超人ボディビルダーの「究極まで鍛え抜いた、その先」
このマッチョな男性は、日本人で初めて世界最高峰のボディビル大会『ミスター・オリンピア』に出場した山岸秀匡さん。超人的な筋肉を誇る彼の筋トレヒストリーとは?
取材・文/門上奈央 撮影/石原敦志
初出『Tarzan』No.825・2022年1月4日発売
山岸秀匡さん
お話を聞いた人
やまぎし・ひでただ/1973年生まれ。ラスベガス在住。日本人初のIFBBプロボディビルダー。2007年より世界の最高峰『ミスター・オリンピア』に出場。自著に『筋トレは人生を変える哲学だ』。
生きるか死ぬかの筋トレはもうしません
「昔マッチョが登場する映画を好んで観た影響で、中学生の頃から腕立て伏せを中心に行っていました。筋肉がパンプする感覚が楽しく、みるみる胸筋がついた。“ベンチプレスをやればもっと筋肉がつくはず!”と思い、ウェイトトレを始めたのは高校生の頃です。高校3年間で60kg弱から80kgまで増量。大学在学時にボディビルの競技を始めました。初出場した翌年には優勝し、“次は世界だ”と」(山岸さん)

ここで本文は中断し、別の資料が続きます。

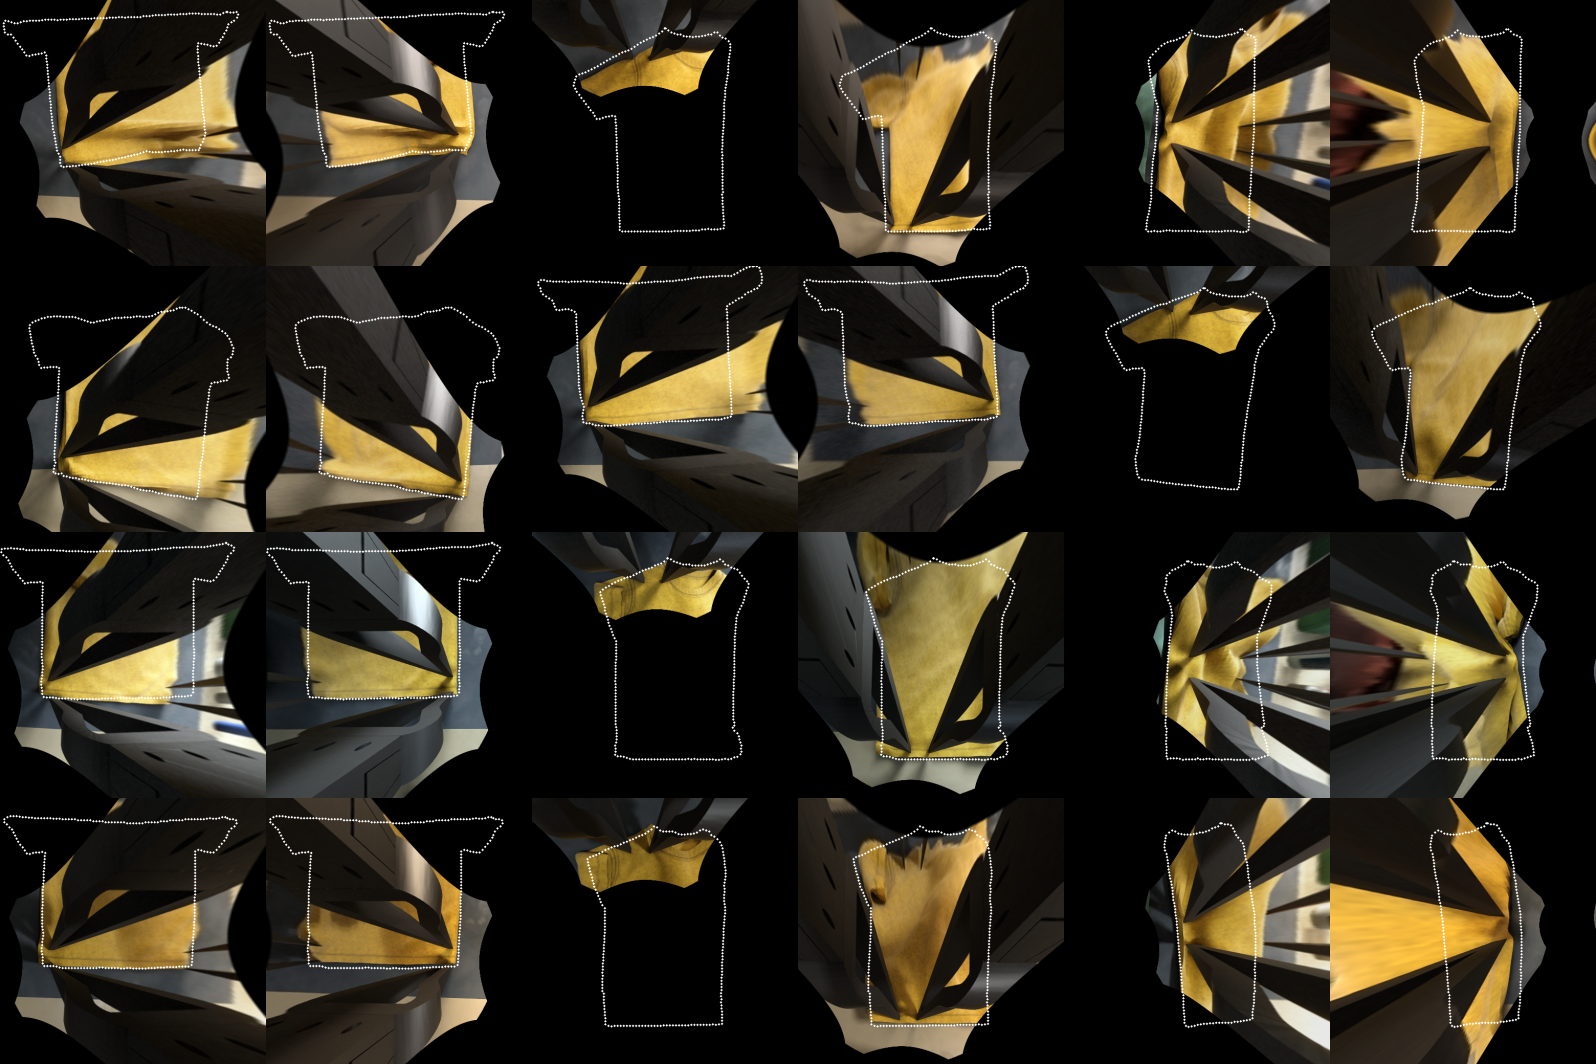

同時期、トップコーチのミロシュ・シャシブに出会い、渡米。
「学生時代から憧れていた大会『ミスター・オリンピア』に10回も出られたのは喜びです。まだ現役引退したわけではありませんが、2020年に出場したコンテストで一区切りつけました。かれこれ30年近く鍛えた影響で関節がかなり磨耗していて、これ以上ダメージを増やすと将来が心配なのも事実。今も毎日鍛えていますが、生きるか死ぬかといった筋トレはもうしていません」(山岸さん)
だいぶ抑えたトレーニングでそのカラダとは!
「健康のためにも適度な筋肉量は必要なので。最近はパンプさせる程度で終わります。さすがにカラダが小さくなるかと思いきや、体重の減少は5kg程度です。ある程度の体型を保てています。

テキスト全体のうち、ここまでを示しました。